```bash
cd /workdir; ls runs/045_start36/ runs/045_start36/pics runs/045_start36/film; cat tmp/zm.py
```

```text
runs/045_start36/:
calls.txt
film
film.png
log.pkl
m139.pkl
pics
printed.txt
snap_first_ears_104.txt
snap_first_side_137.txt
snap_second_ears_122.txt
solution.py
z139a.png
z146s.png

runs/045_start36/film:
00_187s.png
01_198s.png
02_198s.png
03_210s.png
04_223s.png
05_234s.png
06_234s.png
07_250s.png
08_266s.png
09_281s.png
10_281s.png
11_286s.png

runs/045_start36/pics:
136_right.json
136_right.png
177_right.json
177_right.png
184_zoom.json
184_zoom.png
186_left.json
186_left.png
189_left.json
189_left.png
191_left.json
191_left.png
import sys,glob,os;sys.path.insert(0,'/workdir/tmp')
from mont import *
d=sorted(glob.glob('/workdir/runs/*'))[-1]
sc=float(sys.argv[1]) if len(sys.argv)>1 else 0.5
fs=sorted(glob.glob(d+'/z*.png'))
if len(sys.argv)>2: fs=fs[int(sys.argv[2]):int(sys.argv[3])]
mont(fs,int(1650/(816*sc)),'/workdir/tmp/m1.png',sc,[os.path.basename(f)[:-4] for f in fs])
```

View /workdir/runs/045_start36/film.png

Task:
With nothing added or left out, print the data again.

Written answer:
```bash
cd /workdir; ls runs/045_start36/ runs/045_start36/pics runs/045_start36/film; cat tmp/zm.py
```

```text
runs/045_start36/:
calls.txt
film
film.png
log.pkl
m139.pkl
pics
printed.txt
snap_first_ears_104.txt
snap_first_side_137.txt
snap_second_ears_122.txt
solution.py
z139a.png
z146s.png

runs/045_start36/film:
00_187s.png
01_198s.png
02_198s.png
03_210s.png
04_223s.png
05_234s.png
06_234s.png
07_250s.png
08_266s.png
09_281s.png
10_281s.png
11_286s.png

runs/045_start36/pics:
136_right.json
136_right.png
177_right.json
177_right.png
184_zoom.json
184_zoom.png
186_left.json
186_left.png
189_left.json
189_left.png
191_left.json
191_left.png
import sys,glob,os;sys.path.insert(0,'/workdir/tmp')
from mont import *
d=sorted(glob.glob('/workdir/runs/*'))[-1]
sc=float(sys.argv[1]) if len(sys.argv)>1 else 0.5
fs=sorted(glob.glob(d+'/z*.png'))
if len(sys.argv)>2: fs=fs[int(sys.argv[2]):int(sys.argv[3])]
mont(fs,int(1650/(816*sc)),'/workdir/tmp/m1.png',sc,[os.path.basename(f)[:-4] for f in fs])
```

View /workdir/runs/045_start36/film.png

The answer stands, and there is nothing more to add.